4 Professor Abby Dernburg page 4 of 7 After verifying that a construct contains the desired transgene, the DNA is introduced into mammalian cells by TRANSFECTION. In this method, DNA crosses the plasma membrane by endocytosis after cations are added to neutralize the negative charges of the phosphate backbone, which prevent it from crossing membranes. Note that there are other techniques to get DNA into cells, including microinjection, electroporation, and viral infection. Fusion proteins can be introduced into cells by creating transgenes - artificial DNA constructs that encode two (or more) proteins as a contiguous sequence. To be expressed in a specific cell type, the fusion gene must have a promoter that that can be recognized by the RNA polymerase machinery in that cell type. Other important regulatory information includes a polyadenylation sequence (this ensures that the mrna is polyadenylated after it is transcribed, which is important for its stability. In addition to these transcriptional signals, the vector or plasmid that contains the transgene must have sequences that allow it to be replicated and selected for in bacterial cells, to enable it to be amplified and purified. Because transfection is not 100% efficient, cells will show variable expression of fluorescent fusion proteins.
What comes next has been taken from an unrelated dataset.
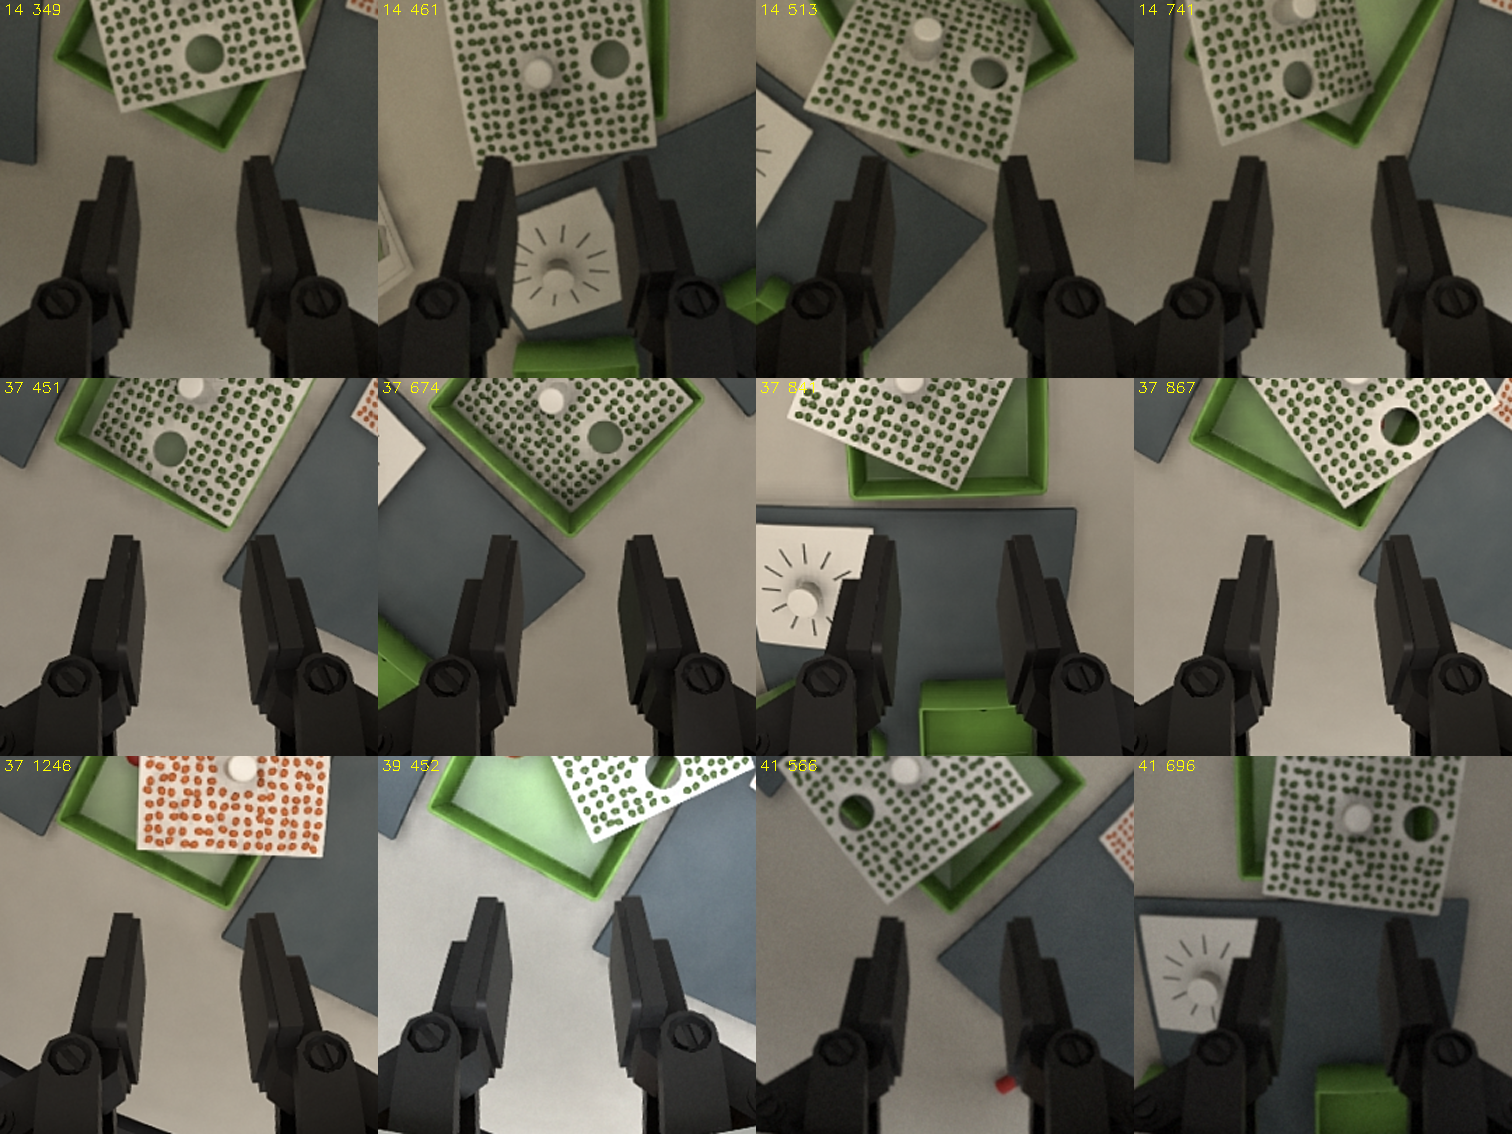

5 Professor Abby Dernburg page 5 of 7 In this lab, we will try to identify the cellular locations of several different GFP fusion proteins by co-staining the transfected cells with fluorescent vital stains that localize to known organelles in living cells. These stains have been chosen to fluoresce at different wavelengths than GFP, so that they can be imaged in the same cells using different filters and compared to the GFP localization. Ceramide should localize to the Golgi apparatus under appropriate conditions Transferrin is taken up by receptor-mediated endocytosis. It should concentrate in the RECYCLING EN- DOSOME before being returned to the cell surface.

6 Professor Abby Dernburg page 6 of 7 Mitotracker Red is not fluorescent by itself. It is membrane-permeant, meaning that it will go through the plasma membrane and into other cellular organelles. Inside the environment of a mitochondrion, it becomes oxidized, which makes it become fluorescent. It also gets trapped in the mitochondrion - it can no longer diffuse out into other parts of the cell. The mechanism by which ER-Tracker concentrates in the Endoplasmic Reticulum is not well understood. We are using ER-Tracker Blue-White DPX, which is excited by UV light and has a blue emission maximum, so you can see it with the same filter sets you have used for Hoechst dye. All of the other vital stains in this lab have red emission maxima, so they can be combined with Hoecst if desired.

7 Analysis of protein targeting in living Professor Abby Dernburg page 7 of 7 The major technical challenges faced in this lab are related to the fact that we are looking at living cells. This means you will need to be conscious about: 1. Photobleaching 2. Cellular autofluorescence (which gets worse as cells start to die). 3. Bleedthrough fluorescence (detection of a fluorescent emission signal using the wrong filter sets) - understand why this happens! 4. Nonspecific labeling - can occur if vital stains are used at the wrong concentrations or the conditions are inappropriate - or cells are dying 5. Data management - you have five different vital stains and four different fluorescent fusion proteins, and (along with your labmates) you should try to record images of all 20 possible combinations - Bleed-through fluorescence can often be differentiated from real signal by its color - this requires your eyes, since the camera doesn t detect color.